Penasilet. Mitra Mabes, Palangka Raya, Kalimantan Tengah – Kasus dugaan penyerobotan tanah yang dilaporkan oleh Ajiansyah, warga Kota Palangka Raya, kembali mencuat ke permukaan. Ia mengaku kecewa atas lambannya penanganan laporannya oleh penyidik Direktorat Reserse Kriminal Umum, khususnya di bawah Unit Harda (Pengamanan dan Penegakan Hukum Pertanahan) Polda Kalimantan Tengah. Laporan yang telah ia buat sejak 20 Februari 2024, hingga kini belum menunjukkan perkembangan berarti.
“Sampai sekarang tidak ada tindak lanjut. Saya baru tahu laporan saya masih dianggap sebagai Dumas (pengaduan masyarakat), bukan laporan resmi. Padahal saya sudah menunggu proses hukum berjalan,” tutur Ajiansyah kepada awak media dengan nada kecewa.
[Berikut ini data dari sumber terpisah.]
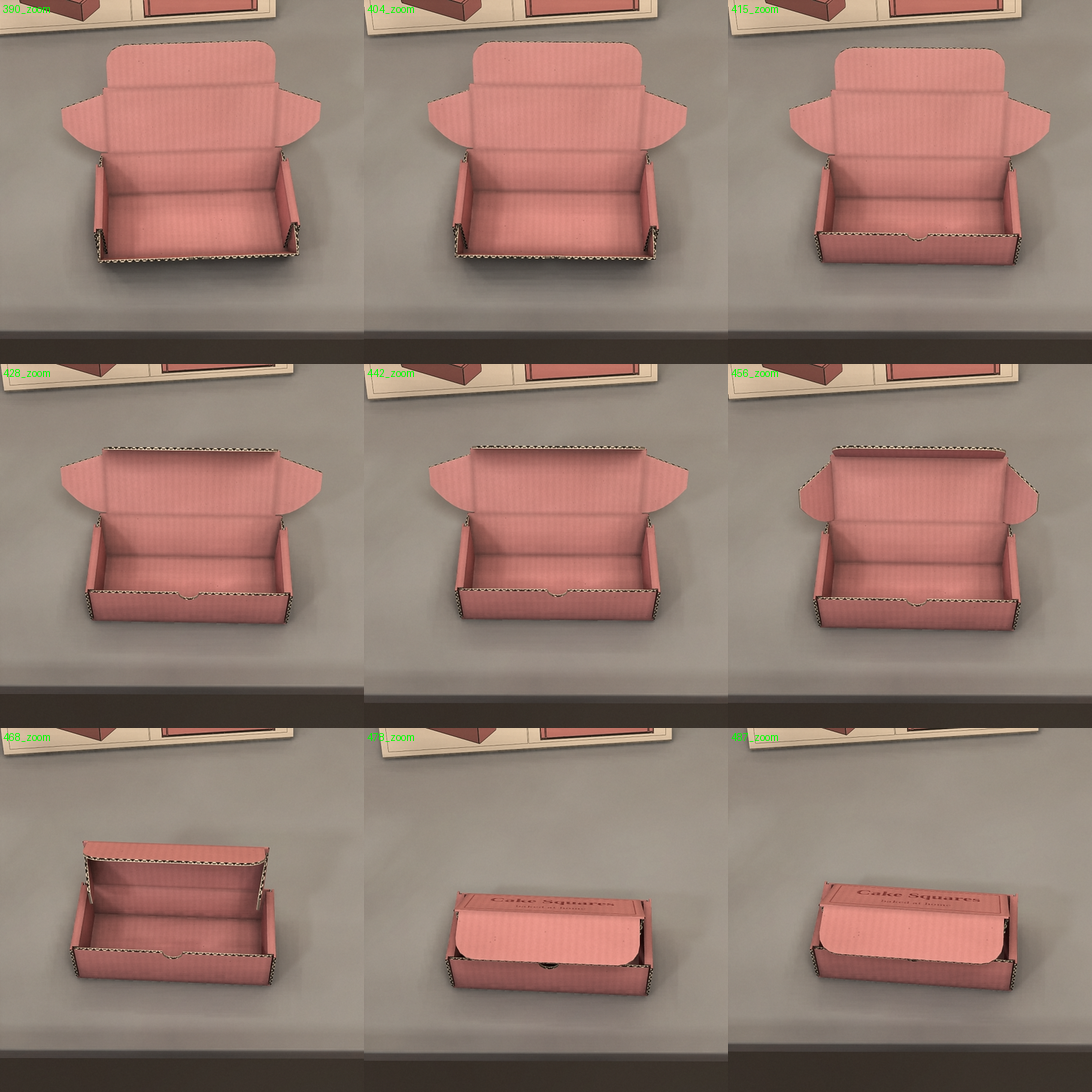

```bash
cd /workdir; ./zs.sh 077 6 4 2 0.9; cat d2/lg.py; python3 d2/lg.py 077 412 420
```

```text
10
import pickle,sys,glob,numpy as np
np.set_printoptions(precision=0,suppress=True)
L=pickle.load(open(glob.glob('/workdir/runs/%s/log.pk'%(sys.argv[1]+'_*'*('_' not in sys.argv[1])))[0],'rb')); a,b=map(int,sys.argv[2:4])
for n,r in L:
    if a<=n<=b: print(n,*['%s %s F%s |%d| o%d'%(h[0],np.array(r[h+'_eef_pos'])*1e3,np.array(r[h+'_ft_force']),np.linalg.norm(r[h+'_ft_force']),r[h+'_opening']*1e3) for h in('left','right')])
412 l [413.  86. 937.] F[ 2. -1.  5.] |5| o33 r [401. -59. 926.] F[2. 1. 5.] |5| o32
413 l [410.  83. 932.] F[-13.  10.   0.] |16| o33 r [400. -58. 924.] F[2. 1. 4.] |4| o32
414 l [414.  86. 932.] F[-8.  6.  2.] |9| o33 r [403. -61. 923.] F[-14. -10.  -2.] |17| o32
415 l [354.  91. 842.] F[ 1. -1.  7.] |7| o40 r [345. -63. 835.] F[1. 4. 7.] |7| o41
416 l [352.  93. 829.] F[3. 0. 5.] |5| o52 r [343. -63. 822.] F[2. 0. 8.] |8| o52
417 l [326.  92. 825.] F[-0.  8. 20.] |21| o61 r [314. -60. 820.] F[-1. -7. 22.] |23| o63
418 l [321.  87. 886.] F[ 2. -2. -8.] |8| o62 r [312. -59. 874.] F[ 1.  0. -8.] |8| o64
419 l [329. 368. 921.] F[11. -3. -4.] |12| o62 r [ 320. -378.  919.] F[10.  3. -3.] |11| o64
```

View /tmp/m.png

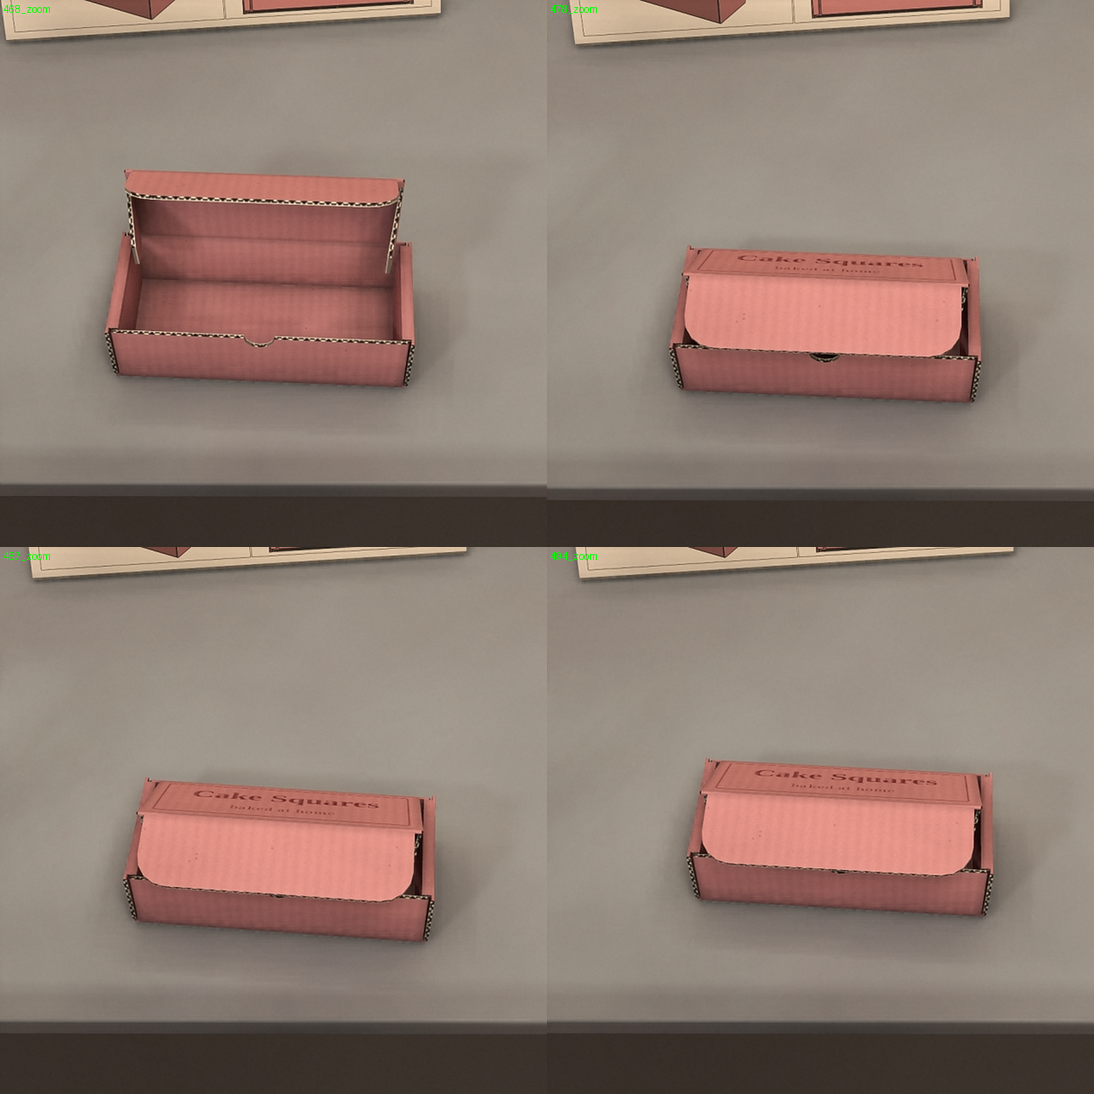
Menurut keterangan korban, dirinya merasa dipermainkan oleh oknum penyidik dengan berbagai alasan yang tidak masuk akal, termasuk narasi bahwa ia dianggap kurang kooperatif. Padahal, menurutnya, ia selalu siap memberikan keterangan kapan pun dibutuhkan.
Dugaan Main Mata dan Upaya Pembiaran
Kasus ini mencuat setelah terlapor yang berinisial DT diduga secara sepihak mengklaim kepemilikan tanah Ajiansyah dengan dasar surat-surat yang disebut telah kalah dalam putusan pengadilan. Bahkan, paman dari DT, yang bernama Madi Goning Sius, disebut pernah divonis bersalah atas pemalsuan dokumen kepemilikan tanah dan dijatuhi hukuman pidana lebih dari lima tahun.
“Ketika kami dipertemukan di lokasi, DT dengan enteng menyatakan tanah itu milik keluarganya, tanpa mengindahkan putusan pengadilan yang sudah jelas. Ini membuktikan ada indikasi bahwa dia merasa kebal hukum,” tambah Ajiansyah.
Ironisnya, sejak laporan dilayangkan, DT belum pernah dipanggil secara resmi oleh pihak kepolisian. Laporan Ajiansyah terkesan diabaikan. Ia baru dihubungi oleh oknum penyidik berinisial WL pada malam hari, setelah keluhannya disampaikan kepada media.
Pemblokiran Awak Media dan Respons Berbelit
Saat awak media mencoba melakukan konfirmasi kepada mantan Kanit Harda Polda Kalteng berinisial AP (dikenal sebagai Arie Putra), nomor kontak wartawan langsung diblokir. Upaya konfirmasi pun dilanjutkan kepada salah satu penyidik aktif bernama Edward JR Manulang. Namun, jawaban yang diberikan terkesan berbelit, dengan dalih dirinya tengah menangani kasus besar di Seruyan terkait sengketa lahan sawit.
Tak hanya itu, dalam rekaman pembicaraan, oknum penyidik WL pun terdengar gugup saat dikonfirmasi media dan akhirnya mengakui adanya kelalaian dalam penanganan laporan tersebut.
Dugaan Pelanggaran SOP dan Mafia Tanah
Menanggapi hal ini, pimpinan umum beberapa media seperti MJV, Pena Silet, dan Jawa Pos turut angkat bicara. Perwakilan Pena Silet, Januardi Manurung, menegaskan akan mengawal kasus ini hingga tuntas dan meminta Propam Polda Kalteng turun tangan.
“Kami minta Propam segera menindak oknum penyidik yang diduga melanggar SOP dan etik kepolisian. Ini menyangkut kepercayaan publik terhadap institusi penegak hukum. Jangan-jangan ini bagian dari jaringan mafia tanah,” tegas Manurung kepada tim investigasi.
Menurutnya, pembiaran laporan selama lebih dari satu tahun adalah bentuk pelanggaran serius terhadap prosedur pelayanan publik dan penegakan hukum. “Kami akan terus mengawal kasus ini sampai ada keadilan bagi pelapor,” pungkasnya.